The Quakers loom large in ‘The Bridge’. Morse is a Quaker, so am I --
and I’m left wondering how the 18th Century Friends are being perceived
by non-Quaker readers. How are we ‘going over’ to them -- as
sanctimonious hypocrites ? Abraham Darby the First borrows money from
his cousins even though he knows full well it is derived from piracy and the
slave trade. Abraham Darby II, when he gains control of his father’s
ironworks, continues to build canon for three years despite his pacifism
because the survival of the Dale Company Ironworks depends on it.
Abraham Darby III is similarly tempted . When he discusses with his
brother-in-law (also a Friend) the immorality of profiting from general
wartime conditions, asking him ‘And yet thou didst profit indirectly from the
war, didst thou not ?” he receives the reply : ‘Aye, yes. As did the whole
Gorge. And as thou wilt profit from this one. A rising tide carries all boats’.
‘Profit, yes ‘. Abraham nodded, thinking those were almost Wilkinson’s
words. ‘Still, as a Quaker I should prefer not to’.The declaration rang false.
He knew he would not forsake the profits -- not when the bridge was going
to strain his every resource’.
As a Quaker I would not recommend this book to anyone interested in
the Quakers merely for Morse’s portrayal of our ancestors. As a parent I
would not like my child to read it until well into the teenage years ; the sex is
not essential and is unnecessarily crude. As science fiction it is competent
but not up with the leaders : Morse is no Isaac Azimov, no Arthur C. Clarke,
no John Wyndham . As a History teacher I would not have it as a set book :
it’s too crowded, too cluttered -- and because of its fatal flaw.
And yet I enjoyed reading it and I’ve been thinking about it since - and
mentioning it to other people. And recommending it to them, too. And the
ones who have enjoyed it most have been Quakers.

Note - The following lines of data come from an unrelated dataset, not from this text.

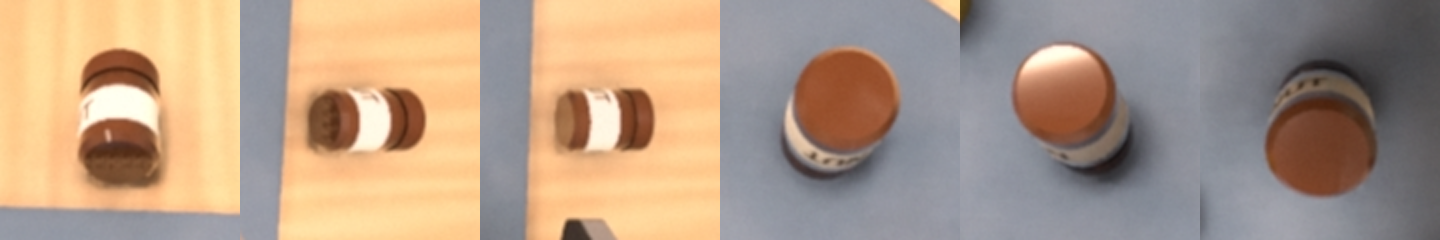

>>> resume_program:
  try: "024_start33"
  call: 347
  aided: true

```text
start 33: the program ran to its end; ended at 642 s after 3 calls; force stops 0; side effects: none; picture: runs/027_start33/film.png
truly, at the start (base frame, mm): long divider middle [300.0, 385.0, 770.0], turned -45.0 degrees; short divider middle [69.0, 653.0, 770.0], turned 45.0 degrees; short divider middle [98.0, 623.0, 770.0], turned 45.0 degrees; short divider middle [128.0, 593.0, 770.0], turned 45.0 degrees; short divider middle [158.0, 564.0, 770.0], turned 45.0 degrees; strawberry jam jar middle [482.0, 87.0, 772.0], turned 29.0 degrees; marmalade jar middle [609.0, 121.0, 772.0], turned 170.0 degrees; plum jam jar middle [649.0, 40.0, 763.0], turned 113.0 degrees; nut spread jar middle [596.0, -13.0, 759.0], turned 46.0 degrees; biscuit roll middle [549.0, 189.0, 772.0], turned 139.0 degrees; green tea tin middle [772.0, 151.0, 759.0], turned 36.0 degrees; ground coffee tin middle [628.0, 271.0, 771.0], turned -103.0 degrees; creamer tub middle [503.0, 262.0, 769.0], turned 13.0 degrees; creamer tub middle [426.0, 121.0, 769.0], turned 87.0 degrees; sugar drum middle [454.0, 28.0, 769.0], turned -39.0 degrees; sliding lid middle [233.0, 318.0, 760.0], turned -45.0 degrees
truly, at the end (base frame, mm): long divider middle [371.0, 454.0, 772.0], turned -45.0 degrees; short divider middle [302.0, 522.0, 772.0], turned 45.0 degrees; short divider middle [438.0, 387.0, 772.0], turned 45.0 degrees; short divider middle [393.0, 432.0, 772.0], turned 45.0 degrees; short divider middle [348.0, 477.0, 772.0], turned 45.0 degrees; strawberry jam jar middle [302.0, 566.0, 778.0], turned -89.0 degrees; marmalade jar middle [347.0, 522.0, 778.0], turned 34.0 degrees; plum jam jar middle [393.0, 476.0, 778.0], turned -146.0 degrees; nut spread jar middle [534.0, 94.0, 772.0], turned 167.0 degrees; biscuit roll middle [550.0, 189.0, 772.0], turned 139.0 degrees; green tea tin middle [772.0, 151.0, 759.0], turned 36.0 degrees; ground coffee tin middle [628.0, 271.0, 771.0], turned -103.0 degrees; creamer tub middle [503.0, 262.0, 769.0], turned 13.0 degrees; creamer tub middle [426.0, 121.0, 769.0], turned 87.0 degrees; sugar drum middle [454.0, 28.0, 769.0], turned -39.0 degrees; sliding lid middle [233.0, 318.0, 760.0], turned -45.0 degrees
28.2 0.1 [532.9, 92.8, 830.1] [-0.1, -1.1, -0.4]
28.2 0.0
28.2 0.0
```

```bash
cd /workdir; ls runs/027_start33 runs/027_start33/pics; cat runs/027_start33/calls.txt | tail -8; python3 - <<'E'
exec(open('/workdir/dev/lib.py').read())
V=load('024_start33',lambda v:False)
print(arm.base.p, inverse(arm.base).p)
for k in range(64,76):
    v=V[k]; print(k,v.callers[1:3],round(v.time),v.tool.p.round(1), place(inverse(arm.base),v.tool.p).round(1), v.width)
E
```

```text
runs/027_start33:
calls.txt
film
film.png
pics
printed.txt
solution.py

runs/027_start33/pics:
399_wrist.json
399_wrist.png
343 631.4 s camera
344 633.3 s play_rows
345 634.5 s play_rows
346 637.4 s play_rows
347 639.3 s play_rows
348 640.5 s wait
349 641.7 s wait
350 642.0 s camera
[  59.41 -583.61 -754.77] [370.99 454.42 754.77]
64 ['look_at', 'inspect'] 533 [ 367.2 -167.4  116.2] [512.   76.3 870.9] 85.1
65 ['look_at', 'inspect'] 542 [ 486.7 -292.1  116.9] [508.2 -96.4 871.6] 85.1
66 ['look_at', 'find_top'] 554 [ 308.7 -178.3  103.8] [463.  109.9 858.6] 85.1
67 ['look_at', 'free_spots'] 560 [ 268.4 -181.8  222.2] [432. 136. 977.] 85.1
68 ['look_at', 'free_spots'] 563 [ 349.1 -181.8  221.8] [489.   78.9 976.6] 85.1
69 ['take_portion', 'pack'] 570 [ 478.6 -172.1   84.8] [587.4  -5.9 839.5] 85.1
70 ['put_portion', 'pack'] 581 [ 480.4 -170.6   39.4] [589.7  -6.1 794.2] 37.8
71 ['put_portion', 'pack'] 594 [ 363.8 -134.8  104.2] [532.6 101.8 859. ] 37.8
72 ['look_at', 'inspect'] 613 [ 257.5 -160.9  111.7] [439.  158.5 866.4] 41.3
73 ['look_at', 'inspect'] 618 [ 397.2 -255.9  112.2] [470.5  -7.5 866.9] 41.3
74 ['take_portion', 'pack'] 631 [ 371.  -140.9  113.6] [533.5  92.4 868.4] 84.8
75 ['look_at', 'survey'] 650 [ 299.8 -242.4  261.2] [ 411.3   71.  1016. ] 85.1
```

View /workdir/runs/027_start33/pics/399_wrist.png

But for me it was flawed from the beginning -- and this has robbed me of
a lot of its possible enjoyment. The idea that destroying a symbol such as
the Iron Bridge could have diverted History is silly, if not somewhat
preposterous. It is one of the most facile of the counter-factual propositions
I have heard recently, and there have been many. Many far more
interesting, valid ones. What if Columbus had died young? What if
Alexander he Great had been killed early ? What if Lee had won at
Gettysburg? What if the US Navy had lost at Midway? But these all
relate to people and their contributions. The Iron Bridge was not a decisive
person. It was a symbol of something that had already started:
industrialization was well underway by 1779 . It had already developed a
power that was reshaping the World, a momentum that even the French
Revolution could not stop. The Bridge may have impressed many people -
as it certainly did - but they were being impressed by present
accomplishments, not inspired to do better. As a bridge, it rendered itself
obsolete the moment it was completed. If this Bridge had never existed
there would have been another one soon enough. For all Morse’s vague
talk of a butterfly’s flight in China causing hurricanes thousands of miles
away, History just isn’t that simple. And it certainly isn’t that alterable.